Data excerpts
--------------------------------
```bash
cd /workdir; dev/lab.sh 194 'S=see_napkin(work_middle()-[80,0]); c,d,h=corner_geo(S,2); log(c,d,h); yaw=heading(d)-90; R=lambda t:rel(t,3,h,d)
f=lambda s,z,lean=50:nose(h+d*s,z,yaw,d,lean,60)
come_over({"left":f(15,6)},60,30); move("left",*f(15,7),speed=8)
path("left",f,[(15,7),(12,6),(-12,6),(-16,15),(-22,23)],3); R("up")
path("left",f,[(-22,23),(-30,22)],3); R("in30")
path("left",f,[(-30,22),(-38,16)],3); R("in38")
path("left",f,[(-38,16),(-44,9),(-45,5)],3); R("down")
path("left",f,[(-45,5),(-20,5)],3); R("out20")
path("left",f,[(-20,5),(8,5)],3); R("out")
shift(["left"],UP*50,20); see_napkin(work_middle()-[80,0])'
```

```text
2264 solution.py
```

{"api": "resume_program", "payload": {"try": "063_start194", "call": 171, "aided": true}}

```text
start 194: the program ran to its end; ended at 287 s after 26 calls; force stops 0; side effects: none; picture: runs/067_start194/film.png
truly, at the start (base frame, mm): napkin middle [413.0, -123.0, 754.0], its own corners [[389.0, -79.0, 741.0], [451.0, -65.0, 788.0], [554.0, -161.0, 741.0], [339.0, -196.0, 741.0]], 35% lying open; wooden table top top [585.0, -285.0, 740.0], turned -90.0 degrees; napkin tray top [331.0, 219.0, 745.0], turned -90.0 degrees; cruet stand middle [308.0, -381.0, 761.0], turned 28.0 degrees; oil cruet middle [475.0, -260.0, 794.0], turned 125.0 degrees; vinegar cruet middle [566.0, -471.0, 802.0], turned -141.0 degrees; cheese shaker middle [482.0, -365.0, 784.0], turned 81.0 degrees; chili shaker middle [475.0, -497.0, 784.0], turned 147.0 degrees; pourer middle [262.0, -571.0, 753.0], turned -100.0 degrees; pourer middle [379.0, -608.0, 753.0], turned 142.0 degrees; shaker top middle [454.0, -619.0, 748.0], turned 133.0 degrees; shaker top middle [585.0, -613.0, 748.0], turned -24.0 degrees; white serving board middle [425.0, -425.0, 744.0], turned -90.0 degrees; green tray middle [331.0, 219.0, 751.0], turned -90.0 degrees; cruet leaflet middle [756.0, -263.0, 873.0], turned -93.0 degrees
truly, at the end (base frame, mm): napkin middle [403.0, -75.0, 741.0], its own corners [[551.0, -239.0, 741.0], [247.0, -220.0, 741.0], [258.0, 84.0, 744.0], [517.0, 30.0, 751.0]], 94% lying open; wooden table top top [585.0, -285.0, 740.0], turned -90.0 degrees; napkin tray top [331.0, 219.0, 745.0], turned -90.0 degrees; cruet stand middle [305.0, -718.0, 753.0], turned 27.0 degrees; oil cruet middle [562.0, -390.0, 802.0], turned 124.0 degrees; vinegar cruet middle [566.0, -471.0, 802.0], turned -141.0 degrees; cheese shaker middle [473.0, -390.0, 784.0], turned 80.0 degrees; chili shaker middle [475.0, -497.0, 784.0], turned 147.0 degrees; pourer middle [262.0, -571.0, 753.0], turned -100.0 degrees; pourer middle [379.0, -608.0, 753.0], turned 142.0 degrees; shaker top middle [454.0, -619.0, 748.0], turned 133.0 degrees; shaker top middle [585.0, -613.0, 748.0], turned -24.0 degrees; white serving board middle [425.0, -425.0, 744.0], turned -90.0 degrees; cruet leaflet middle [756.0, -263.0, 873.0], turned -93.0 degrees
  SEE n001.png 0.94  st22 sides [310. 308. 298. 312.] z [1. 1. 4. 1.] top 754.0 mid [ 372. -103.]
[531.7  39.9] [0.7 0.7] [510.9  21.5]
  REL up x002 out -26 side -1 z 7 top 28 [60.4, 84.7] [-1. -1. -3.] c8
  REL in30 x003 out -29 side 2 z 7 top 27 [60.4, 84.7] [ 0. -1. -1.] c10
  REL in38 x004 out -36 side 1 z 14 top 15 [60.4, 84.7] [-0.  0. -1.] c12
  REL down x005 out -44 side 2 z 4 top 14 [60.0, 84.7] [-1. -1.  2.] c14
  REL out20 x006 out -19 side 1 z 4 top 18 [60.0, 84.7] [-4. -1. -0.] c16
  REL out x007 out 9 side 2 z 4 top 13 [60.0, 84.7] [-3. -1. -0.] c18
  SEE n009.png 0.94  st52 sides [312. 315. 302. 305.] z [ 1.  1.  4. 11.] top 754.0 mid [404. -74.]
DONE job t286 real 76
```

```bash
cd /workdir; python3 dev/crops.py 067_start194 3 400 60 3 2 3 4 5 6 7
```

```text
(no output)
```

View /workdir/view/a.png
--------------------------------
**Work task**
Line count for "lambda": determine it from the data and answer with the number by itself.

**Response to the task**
2